- Born: Arthur Bernard Baggeroer June 9, 1942 (age 84) Weymouth, Massachusetts, U.S.
- Education: Purdue University (BSEE) Massachusetts Institute of Technology (SM, ScD)
- Awards: IEEE Award for Underwater Signal Processing; IEEE Fellow; IEEE Oceanic Engineering Society Distinguished Technical Achievement Award; Acoustical Society of America Fellow; ASA Silver Medal; NDIA VADM Charles Martel - David Bushnell Award; Member of the National Academy of Engineering; American Association for the Advancement of Science Fellow;
- Scientific career
- Fields: Sonar; Underwater Acoustics;
- Workplaces: Massachusetts Institute of Technology; MIT Lincoln Laboratory; Woods Hole Oceanographic Institution;
- Thesis: State variables, the Fredholm theory and optimal communications. (1968)
- Doctoral advisor: Harry L. Van Trees

= Arthur Baggeroer =

American electrical engineer

Arthur Bernard Baggeroer (born June 9, 1942) is an American electrical engineer and emeritus ford professor of engineering in the Departments of Mechanical Engineering and Electrical Engineering & Computer Science at the Massachusetts Institute of Technology.

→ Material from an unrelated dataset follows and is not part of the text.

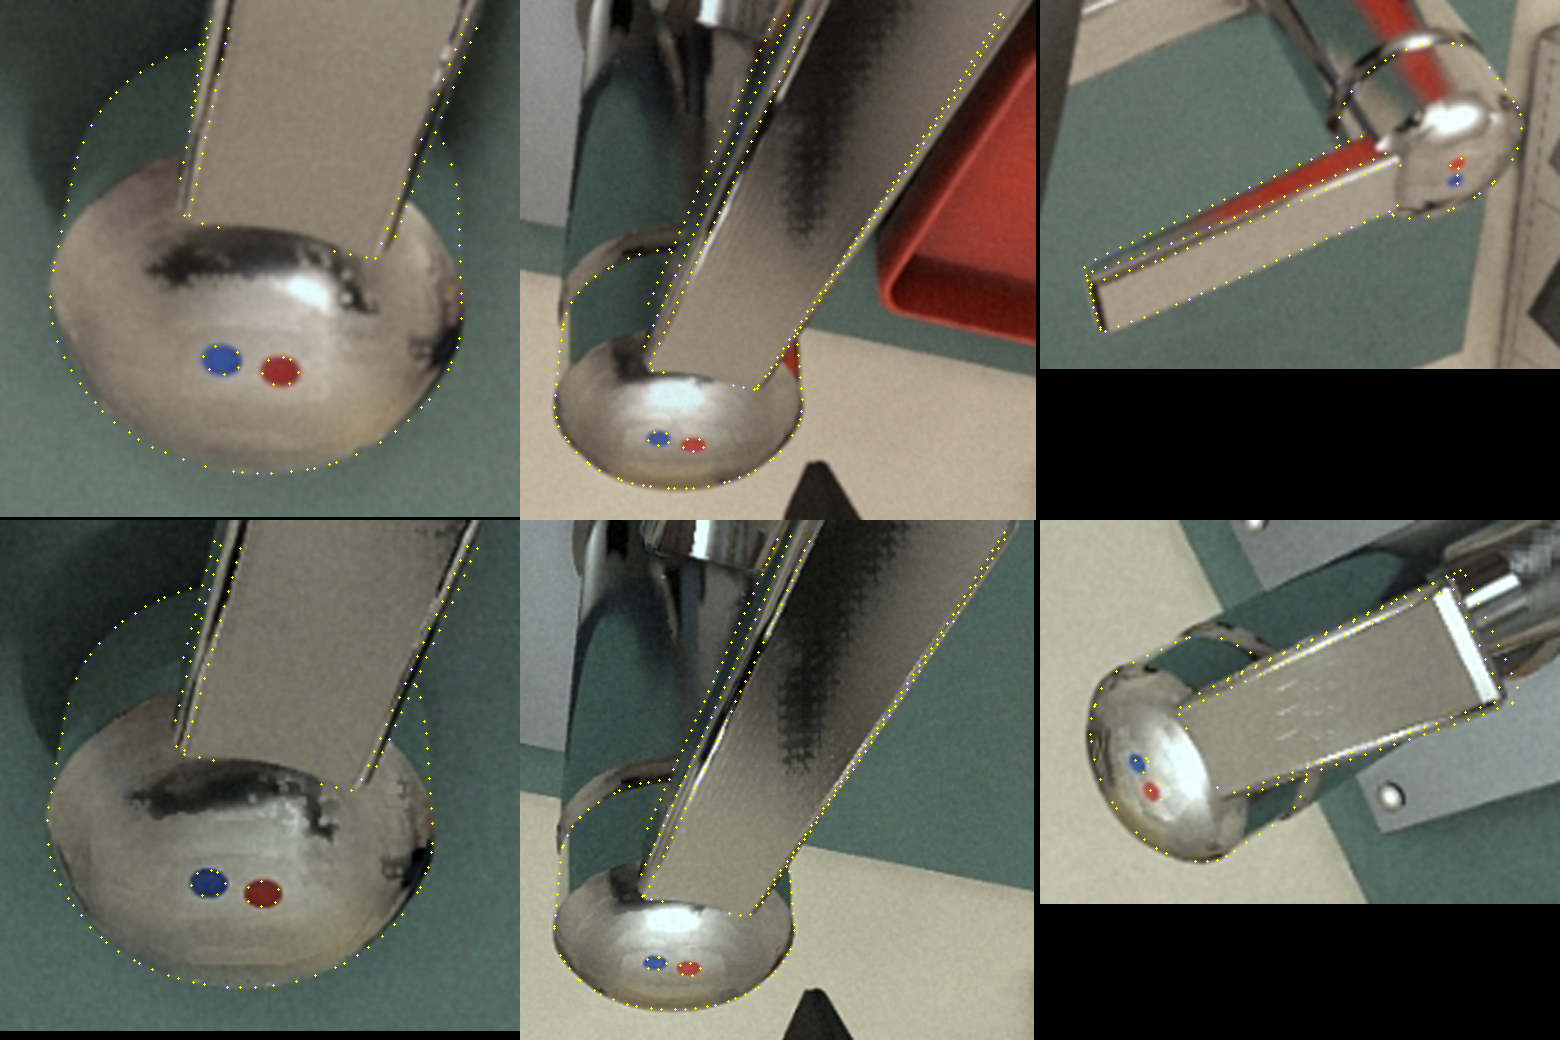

Baggeroer is known for his research advancements in signal processing and sonar, and is recognized as an international authority on underwater acoustics.

== Education and employment ==
Baggeroer received his B.S.E.E from Purdue University (1963) and both his S.M. (1965) and Sc.D. (1968) in electrical engineering from the Massachusetts Institute of Technology. His doctoral thesis State variables, the Fredholm theory and optimal communications was advised by Harry L. Van Trees. He joined the faculty at MIT in 1968, where he taught Signal Processing: Continuous and Discrete; Sonar, Radar, & Seismic Signal Processing; Array Processing; and Stochastic Processes, Detection, and Estimation.

While on sabbatical from MIT, Baggeroer served as a consultant to the Chief of Naval Research at the NATO SACLANT Center (1977) and as a Cecil and Ida Green Scholar at the Scripps Institution of Oceanography (1990). He was an advisor to the U.S. Navy on the Ocean Studies Board and Naval Studies Board, as well as the chief scientist on 15 oceanography cruises. He has been affiliated with MIT Lincoln Laboratory and the Woods Hole Oceanographic Institution for many years, including as the director of the MIT-Woods Hole Joint Program in Oceanography and Oceanographic Engineering from 1983-1988.

== Awards and affiliations ==
Baggeroer is a member of the National Academy of Engineering (1995). He is an IEEE fellow and AAAS fellow, as well as a fellow of the Acoustical Society of America, to which he was elected as a member of the Executive Council from 1994 to 1997. In 1998, he was awarded a Secretary of the Navy/Chief of Naval Operations Chair in Oceanographic Science. He is also a member of the engineering honor societies Tau Beta Pi, Eta Kappa Nu, and Sigma Xi.

Baggeroer has received numerous accolades for his research work and involvement with the oceanographic community including the IEEE Oceanic Engineering Society Distinguished Technical Achievement Award (1992), Rayleigh-Helmholtz Medal (2003), IEEE Underwater Acoustic Signal Processing Award (2009), Purdue Outstanding Electrical and Computer Engineering award (2006), and the NDIA VADM Charles B. Martell - David Bushnell Award (2008).